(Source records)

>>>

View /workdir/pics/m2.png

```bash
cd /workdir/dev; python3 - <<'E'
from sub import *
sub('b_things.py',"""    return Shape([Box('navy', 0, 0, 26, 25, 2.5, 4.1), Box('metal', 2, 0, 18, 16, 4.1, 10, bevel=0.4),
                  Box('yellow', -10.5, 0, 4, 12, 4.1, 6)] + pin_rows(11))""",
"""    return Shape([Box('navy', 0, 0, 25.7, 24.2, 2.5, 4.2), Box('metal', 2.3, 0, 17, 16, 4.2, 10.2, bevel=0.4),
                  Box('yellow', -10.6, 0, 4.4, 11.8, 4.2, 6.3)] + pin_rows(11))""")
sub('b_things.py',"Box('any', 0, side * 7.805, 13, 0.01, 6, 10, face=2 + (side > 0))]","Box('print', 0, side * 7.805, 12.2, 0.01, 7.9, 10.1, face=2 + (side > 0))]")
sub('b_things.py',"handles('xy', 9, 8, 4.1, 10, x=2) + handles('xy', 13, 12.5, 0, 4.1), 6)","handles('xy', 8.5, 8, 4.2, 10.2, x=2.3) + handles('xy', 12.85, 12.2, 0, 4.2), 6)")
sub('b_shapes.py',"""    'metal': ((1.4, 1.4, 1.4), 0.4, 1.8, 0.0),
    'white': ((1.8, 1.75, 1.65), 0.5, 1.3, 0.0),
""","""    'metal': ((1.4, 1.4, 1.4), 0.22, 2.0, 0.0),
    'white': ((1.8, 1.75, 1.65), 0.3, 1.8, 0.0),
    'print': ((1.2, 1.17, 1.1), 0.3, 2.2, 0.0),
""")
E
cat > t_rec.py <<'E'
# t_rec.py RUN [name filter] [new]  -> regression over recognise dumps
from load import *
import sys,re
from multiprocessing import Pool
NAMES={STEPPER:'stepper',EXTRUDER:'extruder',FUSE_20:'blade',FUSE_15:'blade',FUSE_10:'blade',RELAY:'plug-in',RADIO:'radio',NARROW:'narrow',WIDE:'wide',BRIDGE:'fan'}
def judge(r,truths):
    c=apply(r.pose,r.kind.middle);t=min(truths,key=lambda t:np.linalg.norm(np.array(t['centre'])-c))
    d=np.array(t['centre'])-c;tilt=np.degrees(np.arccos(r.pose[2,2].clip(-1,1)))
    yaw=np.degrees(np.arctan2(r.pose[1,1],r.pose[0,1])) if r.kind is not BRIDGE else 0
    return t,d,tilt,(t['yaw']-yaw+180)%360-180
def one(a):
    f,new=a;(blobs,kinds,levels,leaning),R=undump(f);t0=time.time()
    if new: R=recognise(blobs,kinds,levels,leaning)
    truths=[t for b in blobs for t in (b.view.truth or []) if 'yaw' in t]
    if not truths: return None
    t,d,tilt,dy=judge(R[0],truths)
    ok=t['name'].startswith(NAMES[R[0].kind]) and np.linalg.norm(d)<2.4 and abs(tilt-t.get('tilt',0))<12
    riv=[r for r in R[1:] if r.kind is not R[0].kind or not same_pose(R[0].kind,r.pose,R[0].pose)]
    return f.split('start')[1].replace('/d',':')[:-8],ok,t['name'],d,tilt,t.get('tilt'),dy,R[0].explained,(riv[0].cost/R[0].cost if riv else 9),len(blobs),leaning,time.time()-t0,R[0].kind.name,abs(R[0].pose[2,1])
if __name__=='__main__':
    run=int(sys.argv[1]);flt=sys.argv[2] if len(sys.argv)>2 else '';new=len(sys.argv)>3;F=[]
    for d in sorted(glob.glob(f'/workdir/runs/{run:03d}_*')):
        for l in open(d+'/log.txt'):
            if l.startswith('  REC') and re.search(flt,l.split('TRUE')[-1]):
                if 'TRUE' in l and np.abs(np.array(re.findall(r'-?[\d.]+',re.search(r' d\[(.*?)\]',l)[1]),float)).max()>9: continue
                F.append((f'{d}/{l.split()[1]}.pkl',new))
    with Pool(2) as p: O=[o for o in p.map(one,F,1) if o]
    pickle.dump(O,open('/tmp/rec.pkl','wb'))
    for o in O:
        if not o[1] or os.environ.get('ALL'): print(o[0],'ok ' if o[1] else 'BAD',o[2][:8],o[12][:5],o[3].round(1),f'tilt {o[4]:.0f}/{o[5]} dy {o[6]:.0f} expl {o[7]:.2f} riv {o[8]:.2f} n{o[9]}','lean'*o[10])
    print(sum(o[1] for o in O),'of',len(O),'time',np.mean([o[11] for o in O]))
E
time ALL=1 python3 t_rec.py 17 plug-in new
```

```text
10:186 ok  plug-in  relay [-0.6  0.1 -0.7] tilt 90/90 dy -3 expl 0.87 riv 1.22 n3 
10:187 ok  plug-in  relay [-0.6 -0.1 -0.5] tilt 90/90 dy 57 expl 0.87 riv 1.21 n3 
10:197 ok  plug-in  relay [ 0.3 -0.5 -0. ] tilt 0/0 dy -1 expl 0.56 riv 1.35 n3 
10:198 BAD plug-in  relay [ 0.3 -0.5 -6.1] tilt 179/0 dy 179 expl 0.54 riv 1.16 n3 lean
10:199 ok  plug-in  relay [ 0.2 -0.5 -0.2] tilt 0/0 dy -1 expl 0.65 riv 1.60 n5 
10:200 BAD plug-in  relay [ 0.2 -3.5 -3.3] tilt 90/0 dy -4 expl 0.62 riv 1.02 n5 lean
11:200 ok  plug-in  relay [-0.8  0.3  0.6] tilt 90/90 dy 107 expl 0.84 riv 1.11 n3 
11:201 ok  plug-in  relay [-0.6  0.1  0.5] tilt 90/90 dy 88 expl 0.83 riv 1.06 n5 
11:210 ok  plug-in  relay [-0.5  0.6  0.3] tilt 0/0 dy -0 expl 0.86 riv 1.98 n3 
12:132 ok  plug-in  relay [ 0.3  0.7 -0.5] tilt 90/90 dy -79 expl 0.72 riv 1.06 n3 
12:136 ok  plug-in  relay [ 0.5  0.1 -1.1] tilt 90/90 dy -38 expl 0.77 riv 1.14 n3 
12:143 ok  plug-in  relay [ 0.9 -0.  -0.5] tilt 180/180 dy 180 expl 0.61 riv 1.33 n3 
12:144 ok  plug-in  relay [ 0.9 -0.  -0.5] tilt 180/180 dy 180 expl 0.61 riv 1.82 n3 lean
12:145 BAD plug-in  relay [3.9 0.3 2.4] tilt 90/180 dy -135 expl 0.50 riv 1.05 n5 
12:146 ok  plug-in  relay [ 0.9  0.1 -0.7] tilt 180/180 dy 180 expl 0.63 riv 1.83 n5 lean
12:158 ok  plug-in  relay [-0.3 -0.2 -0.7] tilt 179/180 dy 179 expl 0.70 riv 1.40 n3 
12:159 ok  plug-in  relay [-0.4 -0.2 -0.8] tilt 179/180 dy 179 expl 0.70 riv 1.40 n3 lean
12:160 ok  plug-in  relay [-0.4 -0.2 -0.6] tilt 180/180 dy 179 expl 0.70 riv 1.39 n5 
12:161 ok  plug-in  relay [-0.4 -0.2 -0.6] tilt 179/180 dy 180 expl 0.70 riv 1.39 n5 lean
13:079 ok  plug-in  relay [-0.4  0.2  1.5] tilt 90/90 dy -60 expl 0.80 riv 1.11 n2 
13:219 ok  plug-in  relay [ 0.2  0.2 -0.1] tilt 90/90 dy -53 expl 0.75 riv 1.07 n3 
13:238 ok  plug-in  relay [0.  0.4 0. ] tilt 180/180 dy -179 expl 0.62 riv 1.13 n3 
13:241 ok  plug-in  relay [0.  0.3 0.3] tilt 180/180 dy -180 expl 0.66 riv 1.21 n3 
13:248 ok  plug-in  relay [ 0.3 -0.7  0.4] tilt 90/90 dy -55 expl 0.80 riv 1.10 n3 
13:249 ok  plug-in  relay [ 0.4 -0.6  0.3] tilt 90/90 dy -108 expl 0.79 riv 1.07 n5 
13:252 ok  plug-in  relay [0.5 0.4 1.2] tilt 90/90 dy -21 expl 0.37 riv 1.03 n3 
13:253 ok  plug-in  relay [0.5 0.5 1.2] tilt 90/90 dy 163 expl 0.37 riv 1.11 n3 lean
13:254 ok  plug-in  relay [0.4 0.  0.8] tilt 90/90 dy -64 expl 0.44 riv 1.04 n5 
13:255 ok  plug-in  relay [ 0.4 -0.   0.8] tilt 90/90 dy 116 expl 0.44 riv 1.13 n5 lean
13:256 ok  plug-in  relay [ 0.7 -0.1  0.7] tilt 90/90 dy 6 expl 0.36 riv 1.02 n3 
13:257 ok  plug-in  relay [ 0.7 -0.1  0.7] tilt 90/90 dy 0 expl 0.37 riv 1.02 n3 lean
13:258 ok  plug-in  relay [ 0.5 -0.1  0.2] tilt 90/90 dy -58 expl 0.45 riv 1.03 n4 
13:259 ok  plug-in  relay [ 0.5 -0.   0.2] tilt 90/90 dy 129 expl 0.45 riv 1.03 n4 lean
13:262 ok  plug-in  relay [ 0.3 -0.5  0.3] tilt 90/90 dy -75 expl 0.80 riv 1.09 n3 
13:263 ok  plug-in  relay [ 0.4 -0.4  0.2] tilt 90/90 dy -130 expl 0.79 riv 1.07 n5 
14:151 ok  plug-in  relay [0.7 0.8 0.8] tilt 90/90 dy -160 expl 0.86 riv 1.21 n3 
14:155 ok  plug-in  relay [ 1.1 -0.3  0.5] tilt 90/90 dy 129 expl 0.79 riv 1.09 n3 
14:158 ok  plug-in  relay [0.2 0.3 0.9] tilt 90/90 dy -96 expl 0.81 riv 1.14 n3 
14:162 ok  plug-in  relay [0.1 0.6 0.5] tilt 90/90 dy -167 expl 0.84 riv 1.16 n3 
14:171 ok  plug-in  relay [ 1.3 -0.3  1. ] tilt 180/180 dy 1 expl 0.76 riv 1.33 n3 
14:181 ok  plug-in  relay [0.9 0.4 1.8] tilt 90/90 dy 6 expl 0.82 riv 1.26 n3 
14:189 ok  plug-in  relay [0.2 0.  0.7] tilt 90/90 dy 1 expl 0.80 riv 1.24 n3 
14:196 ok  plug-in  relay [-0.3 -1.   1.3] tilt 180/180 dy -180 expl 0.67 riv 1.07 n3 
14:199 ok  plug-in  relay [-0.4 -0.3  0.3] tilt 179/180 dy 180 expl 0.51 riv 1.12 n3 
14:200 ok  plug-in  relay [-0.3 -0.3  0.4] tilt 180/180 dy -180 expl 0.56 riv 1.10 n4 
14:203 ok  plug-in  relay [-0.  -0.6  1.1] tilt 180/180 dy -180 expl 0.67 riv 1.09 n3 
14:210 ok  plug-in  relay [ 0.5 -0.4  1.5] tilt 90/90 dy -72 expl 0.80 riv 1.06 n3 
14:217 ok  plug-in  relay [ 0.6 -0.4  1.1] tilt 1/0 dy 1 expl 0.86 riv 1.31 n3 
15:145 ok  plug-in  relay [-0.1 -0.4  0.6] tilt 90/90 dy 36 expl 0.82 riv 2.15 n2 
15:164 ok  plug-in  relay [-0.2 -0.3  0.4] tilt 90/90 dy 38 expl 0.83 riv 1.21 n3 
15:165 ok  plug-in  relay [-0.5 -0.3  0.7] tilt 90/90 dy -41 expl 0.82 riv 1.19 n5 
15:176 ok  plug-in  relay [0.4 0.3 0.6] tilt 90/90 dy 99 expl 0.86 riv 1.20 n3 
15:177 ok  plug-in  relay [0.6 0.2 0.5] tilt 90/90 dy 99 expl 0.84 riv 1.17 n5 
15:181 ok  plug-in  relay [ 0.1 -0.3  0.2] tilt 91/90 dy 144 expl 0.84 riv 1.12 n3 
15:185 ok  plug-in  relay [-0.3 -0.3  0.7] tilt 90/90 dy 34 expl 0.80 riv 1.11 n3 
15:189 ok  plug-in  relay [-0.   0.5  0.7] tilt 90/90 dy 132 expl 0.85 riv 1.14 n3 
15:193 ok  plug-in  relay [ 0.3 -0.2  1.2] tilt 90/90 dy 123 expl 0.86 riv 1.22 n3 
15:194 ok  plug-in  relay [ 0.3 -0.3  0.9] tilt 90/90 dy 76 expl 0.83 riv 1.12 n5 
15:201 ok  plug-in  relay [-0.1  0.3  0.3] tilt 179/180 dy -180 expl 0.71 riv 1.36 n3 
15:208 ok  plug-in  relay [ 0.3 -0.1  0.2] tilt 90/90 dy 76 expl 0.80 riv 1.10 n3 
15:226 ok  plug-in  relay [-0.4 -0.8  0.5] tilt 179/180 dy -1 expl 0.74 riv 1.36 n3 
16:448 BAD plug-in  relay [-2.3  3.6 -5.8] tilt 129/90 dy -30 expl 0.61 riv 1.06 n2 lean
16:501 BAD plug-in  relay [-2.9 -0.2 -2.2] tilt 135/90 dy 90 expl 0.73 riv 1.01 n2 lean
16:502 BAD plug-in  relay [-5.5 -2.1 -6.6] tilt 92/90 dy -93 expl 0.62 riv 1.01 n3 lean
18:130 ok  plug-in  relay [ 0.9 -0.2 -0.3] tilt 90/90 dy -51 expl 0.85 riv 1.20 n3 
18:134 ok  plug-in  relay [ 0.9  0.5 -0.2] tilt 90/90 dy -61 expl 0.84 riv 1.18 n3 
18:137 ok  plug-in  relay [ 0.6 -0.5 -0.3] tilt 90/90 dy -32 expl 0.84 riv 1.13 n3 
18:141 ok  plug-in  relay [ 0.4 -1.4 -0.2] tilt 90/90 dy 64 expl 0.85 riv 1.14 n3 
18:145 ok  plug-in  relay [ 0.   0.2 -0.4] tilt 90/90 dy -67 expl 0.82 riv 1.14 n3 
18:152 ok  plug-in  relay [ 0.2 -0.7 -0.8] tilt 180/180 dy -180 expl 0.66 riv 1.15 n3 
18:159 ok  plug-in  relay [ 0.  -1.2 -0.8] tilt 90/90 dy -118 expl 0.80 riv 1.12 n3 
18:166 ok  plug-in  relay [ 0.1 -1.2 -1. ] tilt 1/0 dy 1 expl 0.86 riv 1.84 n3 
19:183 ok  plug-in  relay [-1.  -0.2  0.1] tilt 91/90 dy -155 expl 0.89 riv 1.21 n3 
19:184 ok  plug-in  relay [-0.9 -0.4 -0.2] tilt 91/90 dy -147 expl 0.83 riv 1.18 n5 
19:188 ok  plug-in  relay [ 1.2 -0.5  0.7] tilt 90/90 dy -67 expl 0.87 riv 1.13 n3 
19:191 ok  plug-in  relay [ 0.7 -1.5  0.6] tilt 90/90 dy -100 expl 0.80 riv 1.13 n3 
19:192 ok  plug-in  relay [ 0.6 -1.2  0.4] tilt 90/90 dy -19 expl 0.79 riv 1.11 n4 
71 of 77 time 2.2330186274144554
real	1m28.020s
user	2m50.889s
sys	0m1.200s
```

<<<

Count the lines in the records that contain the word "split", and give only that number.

3